SEZIONE SESTA CIVILE

SOTTOSEZIONE 1

Composta dagli Ill.mi Sigg.ri Magistrati:

Dott. DI VIRGLIO Rosa Maria – Presidente –

Dott. SCALDAFERRI Andrea – Consigliere –

Dott. MELONI Marina – Consigliere –

Dott. FERRO Massimo – Consigliere –

Dott. CAMPESE Eduardo – rel. Consigliere –

ha pronunciato la seguente:

ORDINANZA

sul ricorso 17535-2018 proposto da:

S.N., elettivamente domiciliato in ROMA, VIA CONCA D’ORO 348, presso lo studio dell’avvocato MARIA LAURA DI MUZIO, rappresentato e difeso dall’avvocato NICOLA SPAGNOL;

– ricorrente –

contro

FALLIMENTO ***** SRL IN LIQUIDAZIONE;

– intimato –

avverso l’ordinanza del TRIBUNALE di VERONA, depositata il 30/04/2018;

udita la relazione della causa svolta nella camera di consiglio non partecipata del 05/11/2019 dal Consigliere Relatore Dott. EDUARDO CAMPESE.

FATTI DI CAUSA

1. L’Avv. S.N. ricorre per cassazione, affidandosi ad un motivo, avverso il decreto del Tribunale di Verona del 30 aprile 2018, n. 1984, reiettivo dell’opposizione, L. Fall., ex art. 98, dal primo proposta avverso la mancata ammissione al passivo del fallimento ***** s.r.l. in liquidazione, con il privilegio di cui all’art. 2751-bis c.c., n. 2, anche dell’importo di 9.800,00 (ricompreso, invece, in quello di Euro 14.569,00 complessivamente ammesso in chirografo), a titolo di compenso per l’attività professionale dal medesimo svolta in favore della predetta società in bonis nel procedimento n. 9242/2011 r.g. innanzi al Tribunale di Verona e concernente un’opposizione al decreto ingiuntivo n. 3364/2011, reso, in favore della medesima società, provvisoriamente esecutivo. Il fallimento ***** s.r.l. è rimasto solo intimato.
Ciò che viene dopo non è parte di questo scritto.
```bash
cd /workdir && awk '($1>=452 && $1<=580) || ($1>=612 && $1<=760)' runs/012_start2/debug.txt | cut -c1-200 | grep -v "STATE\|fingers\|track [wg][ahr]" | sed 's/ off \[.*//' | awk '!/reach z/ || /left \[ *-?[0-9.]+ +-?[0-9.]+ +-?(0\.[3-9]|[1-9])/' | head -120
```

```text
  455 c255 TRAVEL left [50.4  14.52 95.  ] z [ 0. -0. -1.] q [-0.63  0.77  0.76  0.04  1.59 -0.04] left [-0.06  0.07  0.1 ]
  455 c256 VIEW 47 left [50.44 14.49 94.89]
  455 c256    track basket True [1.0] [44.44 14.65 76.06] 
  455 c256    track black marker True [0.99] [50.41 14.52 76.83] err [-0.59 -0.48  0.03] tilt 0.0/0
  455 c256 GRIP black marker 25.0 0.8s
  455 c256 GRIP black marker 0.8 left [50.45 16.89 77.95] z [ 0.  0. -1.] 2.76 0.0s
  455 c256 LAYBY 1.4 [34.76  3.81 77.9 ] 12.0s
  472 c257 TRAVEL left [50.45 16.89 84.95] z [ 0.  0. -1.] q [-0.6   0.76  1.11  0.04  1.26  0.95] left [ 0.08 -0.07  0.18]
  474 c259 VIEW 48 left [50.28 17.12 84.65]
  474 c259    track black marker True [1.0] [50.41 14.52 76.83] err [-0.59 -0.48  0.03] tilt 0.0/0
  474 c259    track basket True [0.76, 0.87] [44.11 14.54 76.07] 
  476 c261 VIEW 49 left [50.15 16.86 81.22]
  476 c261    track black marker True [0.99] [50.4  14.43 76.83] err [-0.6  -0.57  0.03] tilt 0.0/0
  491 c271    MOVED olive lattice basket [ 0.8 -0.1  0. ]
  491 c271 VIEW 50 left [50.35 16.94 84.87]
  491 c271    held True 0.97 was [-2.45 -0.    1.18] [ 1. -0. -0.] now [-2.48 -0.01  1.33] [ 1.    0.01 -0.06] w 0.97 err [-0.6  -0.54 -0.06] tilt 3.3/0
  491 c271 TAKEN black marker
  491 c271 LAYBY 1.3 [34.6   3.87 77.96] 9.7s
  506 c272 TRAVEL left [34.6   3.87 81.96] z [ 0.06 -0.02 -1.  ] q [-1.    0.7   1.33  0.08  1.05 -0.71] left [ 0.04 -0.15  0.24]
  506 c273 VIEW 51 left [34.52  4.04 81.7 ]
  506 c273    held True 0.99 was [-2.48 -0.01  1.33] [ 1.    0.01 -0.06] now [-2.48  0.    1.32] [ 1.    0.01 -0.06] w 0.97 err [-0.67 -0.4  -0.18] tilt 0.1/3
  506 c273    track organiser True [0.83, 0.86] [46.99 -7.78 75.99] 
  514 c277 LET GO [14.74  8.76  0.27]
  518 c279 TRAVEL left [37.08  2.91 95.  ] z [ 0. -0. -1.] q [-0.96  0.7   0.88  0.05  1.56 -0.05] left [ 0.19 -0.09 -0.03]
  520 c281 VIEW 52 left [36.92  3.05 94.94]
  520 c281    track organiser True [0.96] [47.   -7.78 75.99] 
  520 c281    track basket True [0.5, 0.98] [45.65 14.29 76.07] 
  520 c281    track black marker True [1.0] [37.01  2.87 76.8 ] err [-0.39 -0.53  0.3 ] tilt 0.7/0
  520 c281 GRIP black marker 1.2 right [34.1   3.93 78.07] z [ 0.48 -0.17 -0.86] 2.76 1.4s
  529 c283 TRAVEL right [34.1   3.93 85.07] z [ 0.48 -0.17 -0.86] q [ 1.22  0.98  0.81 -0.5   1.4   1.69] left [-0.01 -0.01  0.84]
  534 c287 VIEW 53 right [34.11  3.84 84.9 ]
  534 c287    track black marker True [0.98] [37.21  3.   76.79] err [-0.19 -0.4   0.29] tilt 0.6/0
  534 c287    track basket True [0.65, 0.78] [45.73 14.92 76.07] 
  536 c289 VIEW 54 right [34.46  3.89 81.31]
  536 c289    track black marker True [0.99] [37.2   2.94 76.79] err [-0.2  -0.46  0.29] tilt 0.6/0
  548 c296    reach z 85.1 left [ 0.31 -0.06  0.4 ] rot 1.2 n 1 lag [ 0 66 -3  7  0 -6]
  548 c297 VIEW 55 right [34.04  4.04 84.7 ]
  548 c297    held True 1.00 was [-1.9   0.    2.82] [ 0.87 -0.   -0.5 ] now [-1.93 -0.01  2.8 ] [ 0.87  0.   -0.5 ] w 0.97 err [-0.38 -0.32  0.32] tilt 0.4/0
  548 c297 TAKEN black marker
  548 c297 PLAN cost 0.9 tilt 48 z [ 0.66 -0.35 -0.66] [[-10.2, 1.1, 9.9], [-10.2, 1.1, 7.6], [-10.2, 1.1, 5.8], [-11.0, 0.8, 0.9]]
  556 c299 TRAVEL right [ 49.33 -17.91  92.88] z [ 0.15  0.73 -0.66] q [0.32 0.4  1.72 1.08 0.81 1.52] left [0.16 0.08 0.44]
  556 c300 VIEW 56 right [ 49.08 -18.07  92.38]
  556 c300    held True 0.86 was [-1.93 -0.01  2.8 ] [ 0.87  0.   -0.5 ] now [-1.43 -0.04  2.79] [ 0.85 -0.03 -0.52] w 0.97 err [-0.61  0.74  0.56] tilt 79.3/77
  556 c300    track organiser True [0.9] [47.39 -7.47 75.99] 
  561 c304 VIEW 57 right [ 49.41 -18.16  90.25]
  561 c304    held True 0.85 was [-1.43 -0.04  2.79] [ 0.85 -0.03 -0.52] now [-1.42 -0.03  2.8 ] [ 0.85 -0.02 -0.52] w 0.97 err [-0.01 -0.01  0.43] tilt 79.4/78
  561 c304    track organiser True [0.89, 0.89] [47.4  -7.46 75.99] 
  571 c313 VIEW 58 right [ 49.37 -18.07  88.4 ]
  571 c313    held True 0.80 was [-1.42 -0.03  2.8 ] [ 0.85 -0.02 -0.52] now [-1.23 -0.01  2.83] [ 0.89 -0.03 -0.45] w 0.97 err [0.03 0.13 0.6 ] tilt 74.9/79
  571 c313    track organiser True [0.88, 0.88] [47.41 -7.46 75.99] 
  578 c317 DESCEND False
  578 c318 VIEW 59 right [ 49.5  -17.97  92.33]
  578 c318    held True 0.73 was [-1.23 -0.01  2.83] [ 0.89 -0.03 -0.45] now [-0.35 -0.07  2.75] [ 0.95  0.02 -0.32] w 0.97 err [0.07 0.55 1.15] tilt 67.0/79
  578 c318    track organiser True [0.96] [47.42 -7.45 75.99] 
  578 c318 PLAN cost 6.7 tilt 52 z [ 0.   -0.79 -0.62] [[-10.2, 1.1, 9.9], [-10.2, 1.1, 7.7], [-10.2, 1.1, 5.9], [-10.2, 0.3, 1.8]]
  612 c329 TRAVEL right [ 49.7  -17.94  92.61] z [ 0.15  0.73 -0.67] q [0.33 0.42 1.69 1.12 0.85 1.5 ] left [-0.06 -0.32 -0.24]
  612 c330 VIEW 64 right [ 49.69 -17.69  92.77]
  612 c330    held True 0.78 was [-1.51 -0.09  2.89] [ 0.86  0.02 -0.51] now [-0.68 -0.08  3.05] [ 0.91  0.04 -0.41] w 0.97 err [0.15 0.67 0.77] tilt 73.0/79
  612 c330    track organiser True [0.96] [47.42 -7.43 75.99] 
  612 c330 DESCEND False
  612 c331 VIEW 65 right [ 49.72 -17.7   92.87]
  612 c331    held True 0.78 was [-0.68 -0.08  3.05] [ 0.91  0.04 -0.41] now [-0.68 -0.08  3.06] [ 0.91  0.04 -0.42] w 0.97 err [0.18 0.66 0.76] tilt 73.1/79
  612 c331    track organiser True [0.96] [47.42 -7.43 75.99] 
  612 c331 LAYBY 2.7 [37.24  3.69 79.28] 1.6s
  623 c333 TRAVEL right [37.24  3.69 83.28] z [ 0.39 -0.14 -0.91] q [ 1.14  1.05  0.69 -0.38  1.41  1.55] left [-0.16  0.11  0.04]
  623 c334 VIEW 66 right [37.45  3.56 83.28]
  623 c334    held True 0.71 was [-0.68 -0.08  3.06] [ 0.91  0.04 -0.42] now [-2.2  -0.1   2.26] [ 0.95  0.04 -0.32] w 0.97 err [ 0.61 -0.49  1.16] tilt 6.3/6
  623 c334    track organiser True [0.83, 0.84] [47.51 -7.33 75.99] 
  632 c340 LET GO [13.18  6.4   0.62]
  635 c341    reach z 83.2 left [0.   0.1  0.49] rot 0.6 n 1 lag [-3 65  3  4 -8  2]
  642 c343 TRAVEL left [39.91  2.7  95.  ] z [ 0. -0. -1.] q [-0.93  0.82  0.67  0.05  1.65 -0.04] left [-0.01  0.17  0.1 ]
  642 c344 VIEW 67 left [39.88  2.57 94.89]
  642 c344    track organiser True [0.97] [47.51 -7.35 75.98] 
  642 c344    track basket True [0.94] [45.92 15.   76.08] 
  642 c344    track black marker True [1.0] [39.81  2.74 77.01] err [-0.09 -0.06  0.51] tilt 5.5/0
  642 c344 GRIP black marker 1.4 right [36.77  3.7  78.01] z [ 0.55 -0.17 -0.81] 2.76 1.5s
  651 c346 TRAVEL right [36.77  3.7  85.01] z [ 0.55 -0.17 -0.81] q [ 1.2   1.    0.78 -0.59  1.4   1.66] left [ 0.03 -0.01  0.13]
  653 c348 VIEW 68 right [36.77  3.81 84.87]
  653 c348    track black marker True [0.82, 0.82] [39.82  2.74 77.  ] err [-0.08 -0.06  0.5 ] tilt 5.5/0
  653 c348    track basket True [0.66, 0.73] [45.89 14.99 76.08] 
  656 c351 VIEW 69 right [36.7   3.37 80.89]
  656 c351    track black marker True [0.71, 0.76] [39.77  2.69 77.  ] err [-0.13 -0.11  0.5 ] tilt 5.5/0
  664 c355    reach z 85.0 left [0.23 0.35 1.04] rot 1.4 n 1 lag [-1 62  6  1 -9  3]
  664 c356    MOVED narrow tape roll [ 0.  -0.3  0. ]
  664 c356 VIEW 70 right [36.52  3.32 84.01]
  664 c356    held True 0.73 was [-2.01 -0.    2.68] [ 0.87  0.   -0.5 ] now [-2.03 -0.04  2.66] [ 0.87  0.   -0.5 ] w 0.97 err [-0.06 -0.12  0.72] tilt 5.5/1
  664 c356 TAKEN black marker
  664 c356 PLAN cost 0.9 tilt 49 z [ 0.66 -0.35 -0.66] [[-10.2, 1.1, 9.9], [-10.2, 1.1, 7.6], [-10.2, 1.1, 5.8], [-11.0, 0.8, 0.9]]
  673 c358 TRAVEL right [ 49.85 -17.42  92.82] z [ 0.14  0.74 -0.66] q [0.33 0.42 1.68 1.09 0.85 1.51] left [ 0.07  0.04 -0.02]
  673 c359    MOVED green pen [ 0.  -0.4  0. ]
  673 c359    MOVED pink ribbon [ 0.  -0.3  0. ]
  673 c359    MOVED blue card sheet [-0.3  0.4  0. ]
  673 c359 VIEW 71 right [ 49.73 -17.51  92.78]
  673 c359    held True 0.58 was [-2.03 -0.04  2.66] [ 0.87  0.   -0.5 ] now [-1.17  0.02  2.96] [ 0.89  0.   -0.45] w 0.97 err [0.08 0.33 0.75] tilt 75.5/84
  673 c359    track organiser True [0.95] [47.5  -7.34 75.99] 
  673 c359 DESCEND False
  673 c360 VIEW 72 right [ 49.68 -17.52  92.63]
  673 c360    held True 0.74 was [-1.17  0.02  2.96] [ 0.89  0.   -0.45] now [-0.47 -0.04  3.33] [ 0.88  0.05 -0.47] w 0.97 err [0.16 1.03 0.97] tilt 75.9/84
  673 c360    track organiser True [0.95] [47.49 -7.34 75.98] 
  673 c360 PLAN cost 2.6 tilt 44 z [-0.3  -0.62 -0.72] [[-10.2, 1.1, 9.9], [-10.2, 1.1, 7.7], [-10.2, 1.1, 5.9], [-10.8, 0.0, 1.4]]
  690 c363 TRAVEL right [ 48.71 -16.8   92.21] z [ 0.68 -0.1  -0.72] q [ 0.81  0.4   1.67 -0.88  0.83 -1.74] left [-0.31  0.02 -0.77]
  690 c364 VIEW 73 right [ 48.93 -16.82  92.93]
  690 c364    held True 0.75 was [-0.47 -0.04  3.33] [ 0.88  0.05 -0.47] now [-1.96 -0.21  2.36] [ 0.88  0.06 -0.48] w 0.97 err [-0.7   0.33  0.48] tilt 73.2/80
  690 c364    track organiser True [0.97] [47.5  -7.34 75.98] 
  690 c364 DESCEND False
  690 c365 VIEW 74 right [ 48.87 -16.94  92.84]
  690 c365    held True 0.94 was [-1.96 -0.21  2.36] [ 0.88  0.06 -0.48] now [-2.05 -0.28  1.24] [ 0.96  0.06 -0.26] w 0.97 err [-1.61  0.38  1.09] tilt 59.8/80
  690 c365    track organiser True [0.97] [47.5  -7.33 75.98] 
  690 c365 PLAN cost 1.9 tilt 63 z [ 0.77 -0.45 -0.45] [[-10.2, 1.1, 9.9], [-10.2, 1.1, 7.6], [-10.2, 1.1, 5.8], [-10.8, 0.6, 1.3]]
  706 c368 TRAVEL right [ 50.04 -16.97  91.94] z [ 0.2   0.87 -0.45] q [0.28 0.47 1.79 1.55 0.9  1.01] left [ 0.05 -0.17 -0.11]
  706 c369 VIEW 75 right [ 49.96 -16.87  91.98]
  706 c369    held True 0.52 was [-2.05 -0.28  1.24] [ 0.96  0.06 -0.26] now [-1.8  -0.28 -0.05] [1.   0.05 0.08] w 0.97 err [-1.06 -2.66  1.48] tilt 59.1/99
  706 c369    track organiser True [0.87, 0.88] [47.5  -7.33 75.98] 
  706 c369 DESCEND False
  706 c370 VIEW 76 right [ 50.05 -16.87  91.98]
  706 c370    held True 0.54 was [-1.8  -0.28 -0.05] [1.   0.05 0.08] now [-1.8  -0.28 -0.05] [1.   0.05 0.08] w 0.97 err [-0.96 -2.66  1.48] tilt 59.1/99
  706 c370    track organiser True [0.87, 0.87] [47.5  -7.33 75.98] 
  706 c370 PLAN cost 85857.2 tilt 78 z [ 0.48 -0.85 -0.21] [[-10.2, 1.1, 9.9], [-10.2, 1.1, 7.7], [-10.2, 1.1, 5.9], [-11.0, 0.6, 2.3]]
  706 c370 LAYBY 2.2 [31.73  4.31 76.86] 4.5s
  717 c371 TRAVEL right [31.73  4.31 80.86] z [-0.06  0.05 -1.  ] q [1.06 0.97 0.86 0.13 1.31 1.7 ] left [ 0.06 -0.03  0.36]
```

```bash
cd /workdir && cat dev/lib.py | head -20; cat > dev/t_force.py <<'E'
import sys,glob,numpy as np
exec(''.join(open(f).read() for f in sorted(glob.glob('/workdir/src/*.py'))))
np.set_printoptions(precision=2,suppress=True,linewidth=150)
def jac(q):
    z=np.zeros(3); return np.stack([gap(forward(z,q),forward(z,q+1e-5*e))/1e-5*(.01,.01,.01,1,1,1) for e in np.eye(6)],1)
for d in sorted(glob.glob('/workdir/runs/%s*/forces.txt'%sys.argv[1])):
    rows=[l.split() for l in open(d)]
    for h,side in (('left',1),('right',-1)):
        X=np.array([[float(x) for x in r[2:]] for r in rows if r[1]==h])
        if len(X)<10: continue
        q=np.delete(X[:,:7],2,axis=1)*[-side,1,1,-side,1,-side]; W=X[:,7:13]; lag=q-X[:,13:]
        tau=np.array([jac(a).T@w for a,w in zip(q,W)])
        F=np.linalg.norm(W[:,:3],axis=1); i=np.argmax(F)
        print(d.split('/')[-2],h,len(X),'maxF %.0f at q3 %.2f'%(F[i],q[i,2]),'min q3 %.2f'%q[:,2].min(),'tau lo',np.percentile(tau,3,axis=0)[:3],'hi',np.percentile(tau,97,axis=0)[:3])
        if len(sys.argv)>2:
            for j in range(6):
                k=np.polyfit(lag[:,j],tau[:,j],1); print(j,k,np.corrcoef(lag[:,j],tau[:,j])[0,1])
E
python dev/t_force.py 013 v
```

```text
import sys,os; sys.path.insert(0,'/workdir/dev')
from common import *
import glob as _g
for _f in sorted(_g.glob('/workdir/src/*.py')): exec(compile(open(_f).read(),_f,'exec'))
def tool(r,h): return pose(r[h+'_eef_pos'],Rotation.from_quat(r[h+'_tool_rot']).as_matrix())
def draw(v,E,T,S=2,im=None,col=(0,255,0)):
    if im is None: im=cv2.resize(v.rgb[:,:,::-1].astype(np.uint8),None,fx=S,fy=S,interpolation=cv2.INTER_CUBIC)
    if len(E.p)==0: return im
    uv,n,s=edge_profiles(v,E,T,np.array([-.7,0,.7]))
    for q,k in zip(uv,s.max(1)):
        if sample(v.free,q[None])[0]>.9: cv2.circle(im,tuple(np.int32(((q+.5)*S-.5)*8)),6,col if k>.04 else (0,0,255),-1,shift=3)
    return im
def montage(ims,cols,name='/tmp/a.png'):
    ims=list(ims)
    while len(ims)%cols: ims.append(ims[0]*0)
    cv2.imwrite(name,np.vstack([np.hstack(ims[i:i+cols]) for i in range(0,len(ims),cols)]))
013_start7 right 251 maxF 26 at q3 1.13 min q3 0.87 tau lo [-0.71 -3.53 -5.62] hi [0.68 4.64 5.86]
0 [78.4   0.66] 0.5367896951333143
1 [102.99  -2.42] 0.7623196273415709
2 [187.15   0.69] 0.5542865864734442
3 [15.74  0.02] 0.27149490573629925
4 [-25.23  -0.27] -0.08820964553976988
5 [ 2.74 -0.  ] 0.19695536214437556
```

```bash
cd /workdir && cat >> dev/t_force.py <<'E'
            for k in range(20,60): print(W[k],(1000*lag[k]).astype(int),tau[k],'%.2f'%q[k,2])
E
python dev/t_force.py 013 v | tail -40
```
1.1. Per quanto qui ancora di interesse, quel tribunale, richiamati i principi di legittimità in tema di decorrenza del biennio di cui all’art. 2751-bis c.c., n. 2, e le modalità di loro applicazione in presenza come nella specie – di una pluralità di incarichi conferiti ad uno stesso professionista, disattese la pretesa dell’opponente considerando che il compenso per la sua opera concernente il menzionato procedimento n. 9242/2011 r.g. non era maturato nel biennio predetto, anche ove si fosse voluto ritenerlo collegato con il processo esecutivo instaurato per ottenere l’esecuzione dell’indicato decreto ingiuntivo, “posto che tale collegamento non esclude l’autonomia dei due incarichi ai fini dell’accertamento della maturazione del diritto al compenso (come confermato anche dal fatto che lo stesso opponente, nell’istanza di ammissione al passivo, ha distinto le tre attività, esponendo tre compensi differenti) “.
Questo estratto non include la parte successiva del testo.